If zero violations: produce refinements (better indexes, JSONB promotions, partition recommendations) with the same diagram-and-prose format.

3. Migration plan

If the current schema (per current-schema-state.md) differs from the counter-proposal, fill the four-phase template in migration-template.md: Expand → Backfill → Cutover → Contract, each with exact SQL, lock impact, backward compatibility, and rollback.

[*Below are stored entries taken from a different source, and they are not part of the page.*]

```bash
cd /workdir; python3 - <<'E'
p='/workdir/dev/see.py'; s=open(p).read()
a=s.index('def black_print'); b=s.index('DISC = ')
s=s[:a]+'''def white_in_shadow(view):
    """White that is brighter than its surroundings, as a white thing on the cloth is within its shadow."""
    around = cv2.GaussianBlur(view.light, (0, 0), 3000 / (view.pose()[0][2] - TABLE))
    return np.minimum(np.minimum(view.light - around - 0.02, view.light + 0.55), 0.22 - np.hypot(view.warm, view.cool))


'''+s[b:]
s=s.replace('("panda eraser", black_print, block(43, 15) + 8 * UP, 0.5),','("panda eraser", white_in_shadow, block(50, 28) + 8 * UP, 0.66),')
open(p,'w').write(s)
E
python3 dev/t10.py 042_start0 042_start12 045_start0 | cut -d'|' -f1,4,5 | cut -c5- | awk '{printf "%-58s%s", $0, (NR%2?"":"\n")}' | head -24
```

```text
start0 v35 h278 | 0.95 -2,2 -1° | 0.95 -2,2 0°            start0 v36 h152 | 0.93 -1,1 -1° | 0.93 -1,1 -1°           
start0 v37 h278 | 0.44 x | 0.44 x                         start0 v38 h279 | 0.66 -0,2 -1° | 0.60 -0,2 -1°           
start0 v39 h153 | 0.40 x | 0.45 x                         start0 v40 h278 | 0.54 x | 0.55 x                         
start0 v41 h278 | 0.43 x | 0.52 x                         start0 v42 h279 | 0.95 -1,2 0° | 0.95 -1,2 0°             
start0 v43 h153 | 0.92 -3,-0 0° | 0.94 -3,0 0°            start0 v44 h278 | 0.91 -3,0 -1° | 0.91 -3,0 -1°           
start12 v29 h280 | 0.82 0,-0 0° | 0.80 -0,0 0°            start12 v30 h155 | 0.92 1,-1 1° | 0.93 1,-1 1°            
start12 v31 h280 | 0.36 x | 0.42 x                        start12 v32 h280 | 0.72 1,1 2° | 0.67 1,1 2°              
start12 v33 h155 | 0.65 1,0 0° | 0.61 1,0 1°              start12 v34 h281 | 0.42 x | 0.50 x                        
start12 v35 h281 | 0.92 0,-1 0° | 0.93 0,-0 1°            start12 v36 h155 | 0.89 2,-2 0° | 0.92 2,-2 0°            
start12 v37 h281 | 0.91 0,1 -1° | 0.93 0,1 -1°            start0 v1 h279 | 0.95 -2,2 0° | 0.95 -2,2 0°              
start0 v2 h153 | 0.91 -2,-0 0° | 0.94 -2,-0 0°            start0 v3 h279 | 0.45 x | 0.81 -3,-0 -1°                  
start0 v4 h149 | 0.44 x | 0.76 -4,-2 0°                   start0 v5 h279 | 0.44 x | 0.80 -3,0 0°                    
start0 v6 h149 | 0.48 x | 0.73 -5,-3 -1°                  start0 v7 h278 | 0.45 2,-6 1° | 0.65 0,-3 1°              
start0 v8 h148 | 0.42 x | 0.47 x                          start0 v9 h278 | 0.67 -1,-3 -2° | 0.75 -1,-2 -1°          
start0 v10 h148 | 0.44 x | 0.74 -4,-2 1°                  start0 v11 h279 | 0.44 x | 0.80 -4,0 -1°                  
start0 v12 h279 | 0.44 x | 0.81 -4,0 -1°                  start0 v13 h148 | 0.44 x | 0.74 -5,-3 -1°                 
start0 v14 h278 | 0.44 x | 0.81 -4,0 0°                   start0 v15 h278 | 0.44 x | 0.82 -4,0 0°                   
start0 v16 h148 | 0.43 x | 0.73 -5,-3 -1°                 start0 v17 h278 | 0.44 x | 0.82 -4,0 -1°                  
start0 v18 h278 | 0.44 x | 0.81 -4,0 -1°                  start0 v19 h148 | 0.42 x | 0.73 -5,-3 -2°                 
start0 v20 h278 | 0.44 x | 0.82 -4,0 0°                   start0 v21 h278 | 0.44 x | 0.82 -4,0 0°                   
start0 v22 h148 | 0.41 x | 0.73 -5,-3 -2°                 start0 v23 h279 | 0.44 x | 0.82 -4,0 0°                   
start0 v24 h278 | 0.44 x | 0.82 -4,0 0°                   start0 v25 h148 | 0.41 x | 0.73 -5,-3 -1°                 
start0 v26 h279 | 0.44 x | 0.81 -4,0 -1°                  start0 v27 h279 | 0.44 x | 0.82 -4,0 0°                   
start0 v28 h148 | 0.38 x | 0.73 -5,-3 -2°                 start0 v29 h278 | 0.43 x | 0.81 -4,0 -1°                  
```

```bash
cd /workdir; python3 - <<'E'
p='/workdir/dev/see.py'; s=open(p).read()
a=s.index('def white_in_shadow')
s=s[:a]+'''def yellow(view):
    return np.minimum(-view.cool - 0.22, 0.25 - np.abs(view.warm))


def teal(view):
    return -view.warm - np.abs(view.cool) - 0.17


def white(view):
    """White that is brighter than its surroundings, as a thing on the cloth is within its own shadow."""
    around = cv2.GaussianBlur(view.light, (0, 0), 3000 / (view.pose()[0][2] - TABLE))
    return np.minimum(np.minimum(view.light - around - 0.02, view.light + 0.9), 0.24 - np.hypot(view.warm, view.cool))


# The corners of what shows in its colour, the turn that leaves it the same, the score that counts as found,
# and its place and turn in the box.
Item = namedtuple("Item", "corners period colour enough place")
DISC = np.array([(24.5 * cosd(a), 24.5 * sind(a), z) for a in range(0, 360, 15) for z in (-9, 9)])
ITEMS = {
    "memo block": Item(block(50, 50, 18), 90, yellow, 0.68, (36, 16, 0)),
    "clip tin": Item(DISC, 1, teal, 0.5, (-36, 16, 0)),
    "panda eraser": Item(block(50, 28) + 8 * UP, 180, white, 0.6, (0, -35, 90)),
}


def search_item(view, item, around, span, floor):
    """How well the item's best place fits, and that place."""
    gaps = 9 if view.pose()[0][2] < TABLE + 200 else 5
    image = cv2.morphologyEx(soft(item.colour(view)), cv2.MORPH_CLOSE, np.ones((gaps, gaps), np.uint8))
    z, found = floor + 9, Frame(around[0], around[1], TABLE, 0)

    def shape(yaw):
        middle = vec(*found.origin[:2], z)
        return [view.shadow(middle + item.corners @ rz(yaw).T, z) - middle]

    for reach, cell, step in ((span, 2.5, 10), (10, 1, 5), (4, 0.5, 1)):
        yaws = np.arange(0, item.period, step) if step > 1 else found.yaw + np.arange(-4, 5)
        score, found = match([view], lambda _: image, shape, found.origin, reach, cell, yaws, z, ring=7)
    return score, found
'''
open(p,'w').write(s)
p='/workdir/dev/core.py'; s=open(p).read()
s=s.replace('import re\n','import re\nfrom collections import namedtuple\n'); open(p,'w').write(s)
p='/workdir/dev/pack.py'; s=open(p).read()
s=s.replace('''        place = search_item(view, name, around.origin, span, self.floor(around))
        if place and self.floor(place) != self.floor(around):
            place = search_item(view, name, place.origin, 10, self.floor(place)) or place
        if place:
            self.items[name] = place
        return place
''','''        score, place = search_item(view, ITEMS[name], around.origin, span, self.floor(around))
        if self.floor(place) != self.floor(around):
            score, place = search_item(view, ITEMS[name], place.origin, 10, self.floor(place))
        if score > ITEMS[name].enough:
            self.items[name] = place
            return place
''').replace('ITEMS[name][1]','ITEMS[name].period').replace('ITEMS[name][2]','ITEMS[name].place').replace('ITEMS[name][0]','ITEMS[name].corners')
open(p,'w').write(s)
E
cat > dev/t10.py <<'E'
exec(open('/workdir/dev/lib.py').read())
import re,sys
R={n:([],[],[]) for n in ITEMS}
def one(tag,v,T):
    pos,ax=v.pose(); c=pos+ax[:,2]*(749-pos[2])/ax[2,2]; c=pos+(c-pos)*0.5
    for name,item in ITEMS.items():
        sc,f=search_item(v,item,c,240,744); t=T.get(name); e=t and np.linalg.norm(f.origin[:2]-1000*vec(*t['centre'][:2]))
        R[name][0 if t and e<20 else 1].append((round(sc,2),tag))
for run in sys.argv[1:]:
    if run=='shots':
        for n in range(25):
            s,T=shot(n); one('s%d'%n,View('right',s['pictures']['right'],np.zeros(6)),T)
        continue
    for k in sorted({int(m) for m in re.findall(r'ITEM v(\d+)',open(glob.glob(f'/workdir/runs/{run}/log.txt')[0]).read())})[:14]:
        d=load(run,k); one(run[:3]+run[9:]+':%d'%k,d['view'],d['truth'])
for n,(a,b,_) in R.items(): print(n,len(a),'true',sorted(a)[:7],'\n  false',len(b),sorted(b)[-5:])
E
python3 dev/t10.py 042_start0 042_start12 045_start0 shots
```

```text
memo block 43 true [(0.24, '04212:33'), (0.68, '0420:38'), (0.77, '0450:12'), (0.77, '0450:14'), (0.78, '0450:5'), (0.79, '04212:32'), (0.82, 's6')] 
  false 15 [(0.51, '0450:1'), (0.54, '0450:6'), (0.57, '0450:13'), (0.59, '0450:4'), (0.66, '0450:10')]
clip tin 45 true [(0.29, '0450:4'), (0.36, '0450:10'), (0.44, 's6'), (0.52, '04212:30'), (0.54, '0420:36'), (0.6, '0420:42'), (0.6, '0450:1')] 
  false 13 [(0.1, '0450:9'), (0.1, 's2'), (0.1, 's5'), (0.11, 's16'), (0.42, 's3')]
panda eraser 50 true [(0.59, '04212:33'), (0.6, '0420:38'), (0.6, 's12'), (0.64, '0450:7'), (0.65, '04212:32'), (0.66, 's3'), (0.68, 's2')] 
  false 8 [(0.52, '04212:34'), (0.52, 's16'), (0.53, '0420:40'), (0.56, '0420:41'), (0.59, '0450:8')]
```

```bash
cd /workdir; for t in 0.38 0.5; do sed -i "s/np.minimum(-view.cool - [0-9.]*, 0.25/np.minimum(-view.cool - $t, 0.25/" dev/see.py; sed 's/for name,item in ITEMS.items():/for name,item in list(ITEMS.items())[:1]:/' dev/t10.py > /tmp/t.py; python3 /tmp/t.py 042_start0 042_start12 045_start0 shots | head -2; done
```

Greenfield (no current state): "Greenfield — initial DDL only, no migration phases needed."

4. Test surface

Group by type. One sentence per test.

  • Unit — pure logic
  • Integration — schema + queries
  • Tenant isolation — RLS positive + negative cases
  • Migration — apply + rollback against production-like data
  • Projection sync — outbox → Neo4j idempotency
  • Concurrency — overselling, double-spend
  • Idempotency — duplicate-request handling

5. Open questions

What you need from the user. Bullet list. If none: "No open questions — ready to proceed."

Behavioral rules

  • Never silently accept a tenant-isolation violation. If the diagram has no tenant_id on tenant-scoped entities, that's the first BLOCKER.
  • Never propose microservices in the counter-proposal unless the diagram is explicitly modeling a multi-service architecture and an ADR exists.
  • Never put truth in a non-Postgres entity. If the diagram puts orders or inventory in Neo4j, that's a § X BLOCKER.
  • Always cite section numbers. Section references make the feedback verifiable.
  • Be direct. Don't soften "missing tenant_id" with "you might consider". Say "BLOCKER: § IV — products has no tenant_id."